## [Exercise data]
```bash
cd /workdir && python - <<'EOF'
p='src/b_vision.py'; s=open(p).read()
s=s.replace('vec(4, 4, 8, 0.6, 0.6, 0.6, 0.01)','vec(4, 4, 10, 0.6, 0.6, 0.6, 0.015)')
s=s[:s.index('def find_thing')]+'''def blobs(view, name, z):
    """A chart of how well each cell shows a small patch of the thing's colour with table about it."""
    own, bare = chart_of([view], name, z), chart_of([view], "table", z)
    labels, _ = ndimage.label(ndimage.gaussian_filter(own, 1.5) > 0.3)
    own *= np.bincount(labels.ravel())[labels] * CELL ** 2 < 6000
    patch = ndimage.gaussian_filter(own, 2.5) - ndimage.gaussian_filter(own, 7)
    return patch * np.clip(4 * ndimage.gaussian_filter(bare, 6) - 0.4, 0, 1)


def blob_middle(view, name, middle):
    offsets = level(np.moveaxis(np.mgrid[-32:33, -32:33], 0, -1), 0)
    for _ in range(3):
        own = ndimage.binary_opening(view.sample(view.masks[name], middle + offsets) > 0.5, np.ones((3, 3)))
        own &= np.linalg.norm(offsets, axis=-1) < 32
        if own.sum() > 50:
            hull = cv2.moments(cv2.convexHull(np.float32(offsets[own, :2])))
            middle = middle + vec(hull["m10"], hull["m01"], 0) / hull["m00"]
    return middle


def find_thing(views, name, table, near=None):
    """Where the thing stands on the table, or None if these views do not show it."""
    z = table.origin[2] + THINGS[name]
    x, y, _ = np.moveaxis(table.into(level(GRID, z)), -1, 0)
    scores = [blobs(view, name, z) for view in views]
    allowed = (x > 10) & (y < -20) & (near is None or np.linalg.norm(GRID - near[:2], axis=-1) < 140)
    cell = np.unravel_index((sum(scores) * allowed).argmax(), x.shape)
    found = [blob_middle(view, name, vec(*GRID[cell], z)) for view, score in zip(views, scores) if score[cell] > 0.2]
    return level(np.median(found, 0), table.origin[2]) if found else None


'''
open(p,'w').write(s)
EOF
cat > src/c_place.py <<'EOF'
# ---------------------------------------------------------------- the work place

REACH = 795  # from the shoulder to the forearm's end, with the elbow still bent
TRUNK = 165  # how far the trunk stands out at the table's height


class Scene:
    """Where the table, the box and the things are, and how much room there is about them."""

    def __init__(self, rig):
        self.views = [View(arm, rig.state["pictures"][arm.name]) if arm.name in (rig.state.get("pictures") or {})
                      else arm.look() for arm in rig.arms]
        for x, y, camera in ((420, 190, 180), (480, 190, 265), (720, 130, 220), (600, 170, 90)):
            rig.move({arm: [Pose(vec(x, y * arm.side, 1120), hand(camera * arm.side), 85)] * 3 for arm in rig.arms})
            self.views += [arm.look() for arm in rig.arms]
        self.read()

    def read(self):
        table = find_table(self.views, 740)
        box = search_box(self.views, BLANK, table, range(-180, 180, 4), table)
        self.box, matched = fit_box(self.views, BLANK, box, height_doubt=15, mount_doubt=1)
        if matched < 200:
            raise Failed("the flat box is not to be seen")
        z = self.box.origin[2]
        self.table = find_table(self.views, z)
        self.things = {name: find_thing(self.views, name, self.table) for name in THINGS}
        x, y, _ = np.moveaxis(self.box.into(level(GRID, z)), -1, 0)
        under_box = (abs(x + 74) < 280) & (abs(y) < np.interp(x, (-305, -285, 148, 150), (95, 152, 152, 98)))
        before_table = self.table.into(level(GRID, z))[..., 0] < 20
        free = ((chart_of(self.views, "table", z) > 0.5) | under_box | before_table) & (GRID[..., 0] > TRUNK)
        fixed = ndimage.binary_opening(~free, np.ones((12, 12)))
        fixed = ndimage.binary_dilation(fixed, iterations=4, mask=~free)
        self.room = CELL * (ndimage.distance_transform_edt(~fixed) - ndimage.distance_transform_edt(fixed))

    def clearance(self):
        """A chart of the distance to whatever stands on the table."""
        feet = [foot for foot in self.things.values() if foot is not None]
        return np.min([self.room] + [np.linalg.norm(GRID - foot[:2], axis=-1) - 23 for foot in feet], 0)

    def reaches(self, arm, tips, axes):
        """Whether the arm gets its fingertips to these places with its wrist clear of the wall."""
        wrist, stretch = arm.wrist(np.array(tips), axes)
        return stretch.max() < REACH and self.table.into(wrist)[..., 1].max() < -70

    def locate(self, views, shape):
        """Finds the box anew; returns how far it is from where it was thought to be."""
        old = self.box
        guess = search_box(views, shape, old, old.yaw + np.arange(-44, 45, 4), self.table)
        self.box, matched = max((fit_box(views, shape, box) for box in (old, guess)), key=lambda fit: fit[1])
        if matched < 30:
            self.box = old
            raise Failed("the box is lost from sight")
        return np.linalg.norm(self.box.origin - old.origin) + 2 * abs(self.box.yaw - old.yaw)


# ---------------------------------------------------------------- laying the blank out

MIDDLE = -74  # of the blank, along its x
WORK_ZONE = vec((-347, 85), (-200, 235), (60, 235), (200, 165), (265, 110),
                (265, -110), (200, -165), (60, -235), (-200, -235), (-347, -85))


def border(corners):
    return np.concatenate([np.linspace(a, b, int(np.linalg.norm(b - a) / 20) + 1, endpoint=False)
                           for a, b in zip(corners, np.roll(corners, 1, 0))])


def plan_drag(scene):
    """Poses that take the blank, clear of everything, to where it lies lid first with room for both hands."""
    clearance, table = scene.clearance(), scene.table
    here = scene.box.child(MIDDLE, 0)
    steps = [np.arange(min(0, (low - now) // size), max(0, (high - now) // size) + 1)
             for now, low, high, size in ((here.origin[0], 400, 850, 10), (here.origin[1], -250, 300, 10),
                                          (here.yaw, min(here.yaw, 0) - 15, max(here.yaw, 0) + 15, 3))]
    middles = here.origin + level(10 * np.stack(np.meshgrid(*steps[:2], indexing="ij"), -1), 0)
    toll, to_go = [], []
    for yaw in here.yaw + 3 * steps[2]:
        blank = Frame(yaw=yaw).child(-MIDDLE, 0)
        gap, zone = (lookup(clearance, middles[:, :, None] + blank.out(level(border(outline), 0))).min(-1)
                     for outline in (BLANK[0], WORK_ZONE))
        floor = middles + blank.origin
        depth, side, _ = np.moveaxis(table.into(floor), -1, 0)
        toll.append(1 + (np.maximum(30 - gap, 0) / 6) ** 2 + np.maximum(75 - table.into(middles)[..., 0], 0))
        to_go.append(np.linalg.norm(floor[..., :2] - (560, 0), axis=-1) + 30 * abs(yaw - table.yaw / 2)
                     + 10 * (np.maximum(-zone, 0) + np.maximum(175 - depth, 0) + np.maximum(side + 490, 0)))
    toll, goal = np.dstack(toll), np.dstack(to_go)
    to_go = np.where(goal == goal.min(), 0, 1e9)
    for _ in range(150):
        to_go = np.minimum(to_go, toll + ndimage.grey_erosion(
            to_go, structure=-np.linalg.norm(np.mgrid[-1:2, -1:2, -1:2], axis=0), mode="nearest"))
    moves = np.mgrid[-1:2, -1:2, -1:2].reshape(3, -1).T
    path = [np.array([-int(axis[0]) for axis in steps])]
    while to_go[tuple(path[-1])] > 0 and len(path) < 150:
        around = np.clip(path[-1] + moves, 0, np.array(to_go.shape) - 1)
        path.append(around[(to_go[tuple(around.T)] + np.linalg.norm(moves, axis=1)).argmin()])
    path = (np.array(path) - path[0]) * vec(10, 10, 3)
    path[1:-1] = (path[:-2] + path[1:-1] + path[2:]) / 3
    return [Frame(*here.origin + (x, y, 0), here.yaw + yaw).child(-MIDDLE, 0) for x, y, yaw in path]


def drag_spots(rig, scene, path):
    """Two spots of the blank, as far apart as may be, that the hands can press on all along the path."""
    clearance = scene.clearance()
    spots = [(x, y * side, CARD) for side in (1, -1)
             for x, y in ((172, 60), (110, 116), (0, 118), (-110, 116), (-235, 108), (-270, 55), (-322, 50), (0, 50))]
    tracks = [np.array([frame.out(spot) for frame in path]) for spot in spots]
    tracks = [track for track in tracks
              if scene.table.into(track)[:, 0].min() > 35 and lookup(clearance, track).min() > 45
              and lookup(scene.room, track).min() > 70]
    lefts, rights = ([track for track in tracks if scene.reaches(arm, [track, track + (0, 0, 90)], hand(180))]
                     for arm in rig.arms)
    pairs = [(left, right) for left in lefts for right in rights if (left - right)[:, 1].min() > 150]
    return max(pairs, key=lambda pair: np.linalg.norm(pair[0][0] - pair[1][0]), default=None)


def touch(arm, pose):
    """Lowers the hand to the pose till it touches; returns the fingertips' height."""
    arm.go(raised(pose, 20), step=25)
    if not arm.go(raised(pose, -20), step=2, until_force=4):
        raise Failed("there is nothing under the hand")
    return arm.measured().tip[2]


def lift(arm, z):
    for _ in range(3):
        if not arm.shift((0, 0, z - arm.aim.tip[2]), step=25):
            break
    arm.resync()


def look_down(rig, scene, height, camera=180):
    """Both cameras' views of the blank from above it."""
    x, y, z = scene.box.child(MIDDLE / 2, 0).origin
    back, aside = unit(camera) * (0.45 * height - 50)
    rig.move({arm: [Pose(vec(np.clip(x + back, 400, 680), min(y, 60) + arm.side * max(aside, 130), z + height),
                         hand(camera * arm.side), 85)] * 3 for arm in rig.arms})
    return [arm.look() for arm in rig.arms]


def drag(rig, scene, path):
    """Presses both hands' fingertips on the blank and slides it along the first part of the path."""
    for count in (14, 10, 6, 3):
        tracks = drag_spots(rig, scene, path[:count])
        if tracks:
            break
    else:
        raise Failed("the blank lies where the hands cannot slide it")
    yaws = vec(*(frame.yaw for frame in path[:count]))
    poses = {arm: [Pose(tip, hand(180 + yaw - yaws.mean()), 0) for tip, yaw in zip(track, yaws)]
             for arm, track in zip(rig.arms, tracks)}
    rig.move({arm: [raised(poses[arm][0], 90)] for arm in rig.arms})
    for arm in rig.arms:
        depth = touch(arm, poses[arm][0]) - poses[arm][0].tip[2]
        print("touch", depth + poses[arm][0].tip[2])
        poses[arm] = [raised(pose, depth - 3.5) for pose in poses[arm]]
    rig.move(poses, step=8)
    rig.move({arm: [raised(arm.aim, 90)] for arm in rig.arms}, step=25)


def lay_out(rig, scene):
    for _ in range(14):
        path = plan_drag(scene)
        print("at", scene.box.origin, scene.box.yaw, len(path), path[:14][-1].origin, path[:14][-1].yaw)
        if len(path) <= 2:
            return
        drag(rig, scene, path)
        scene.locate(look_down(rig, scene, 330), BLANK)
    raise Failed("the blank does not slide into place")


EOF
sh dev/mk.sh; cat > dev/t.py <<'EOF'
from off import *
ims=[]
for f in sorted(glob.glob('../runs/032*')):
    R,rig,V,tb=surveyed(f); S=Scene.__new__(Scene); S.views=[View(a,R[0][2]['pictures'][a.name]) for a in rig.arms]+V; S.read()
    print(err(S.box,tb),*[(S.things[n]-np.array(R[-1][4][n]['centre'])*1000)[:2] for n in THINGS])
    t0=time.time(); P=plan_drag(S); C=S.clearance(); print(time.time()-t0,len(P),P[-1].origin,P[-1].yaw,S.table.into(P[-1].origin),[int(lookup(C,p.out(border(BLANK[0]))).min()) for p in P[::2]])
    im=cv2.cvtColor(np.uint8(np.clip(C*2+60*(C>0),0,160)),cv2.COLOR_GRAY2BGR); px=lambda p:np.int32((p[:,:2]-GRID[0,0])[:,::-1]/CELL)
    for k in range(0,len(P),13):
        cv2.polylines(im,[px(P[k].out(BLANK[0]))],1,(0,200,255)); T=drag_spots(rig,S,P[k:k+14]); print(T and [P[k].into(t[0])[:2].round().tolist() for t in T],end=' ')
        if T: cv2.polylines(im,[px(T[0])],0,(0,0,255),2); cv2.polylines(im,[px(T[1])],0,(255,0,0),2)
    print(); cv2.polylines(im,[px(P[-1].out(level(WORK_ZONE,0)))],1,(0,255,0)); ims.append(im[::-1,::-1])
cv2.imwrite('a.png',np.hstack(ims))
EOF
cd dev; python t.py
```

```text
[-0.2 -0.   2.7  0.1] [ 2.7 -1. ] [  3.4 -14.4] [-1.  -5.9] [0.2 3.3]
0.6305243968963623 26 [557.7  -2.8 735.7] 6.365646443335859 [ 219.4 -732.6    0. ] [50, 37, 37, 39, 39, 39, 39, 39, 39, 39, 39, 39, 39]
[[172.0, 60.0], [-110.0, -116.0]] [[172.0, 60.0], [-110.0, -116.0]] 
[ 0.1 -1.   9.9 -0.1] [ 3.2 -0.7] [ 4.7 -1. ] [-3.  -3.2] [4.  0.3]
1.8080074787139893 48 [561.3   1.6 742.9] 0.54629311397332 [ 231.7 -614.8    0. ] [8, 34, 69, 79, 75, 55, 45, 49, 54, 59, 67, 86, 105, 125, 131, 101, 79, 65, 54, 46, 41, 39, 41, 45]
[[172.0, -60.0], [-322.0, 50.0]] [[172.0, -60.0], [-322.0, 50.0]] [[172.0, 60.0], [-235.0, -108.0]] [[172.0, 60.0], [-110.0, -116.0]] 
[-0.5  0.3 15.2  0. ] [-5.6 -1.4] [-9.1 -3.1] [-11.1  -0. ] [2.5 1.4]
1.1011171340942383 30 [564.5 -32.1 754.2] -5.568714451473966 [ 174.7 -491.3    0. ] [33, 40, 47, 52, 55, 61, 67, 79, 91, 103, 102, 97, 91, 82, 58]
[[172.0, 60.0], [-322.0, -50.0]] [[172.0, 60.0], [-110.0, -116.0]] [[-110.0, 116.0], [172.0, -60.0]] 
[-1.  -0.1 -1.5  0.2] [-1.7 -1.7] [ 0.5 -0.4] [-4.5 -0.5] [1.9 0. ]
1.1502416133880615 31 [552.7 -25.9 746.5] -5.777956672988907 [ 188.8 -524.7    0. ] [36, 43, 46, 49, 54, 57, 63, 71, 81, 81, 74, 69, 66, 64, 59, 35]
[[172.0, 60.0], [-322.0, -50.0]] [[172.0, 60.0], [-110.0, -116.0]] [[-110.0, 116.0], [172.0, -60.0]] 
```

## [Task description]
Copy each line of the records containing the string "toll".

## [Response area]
    toll, to_go = [], []
        toll.append(1 + (np.maximum(30 - gap, 0) / 6) ** 2 + np.maximum(75 - table.into(middles)[..., 0], 0))
    toll, goal = np.dstack(toll), np.dstack(to_go)
        to_go = np.minimum(to_go, toll + ndimage.grey_erosion(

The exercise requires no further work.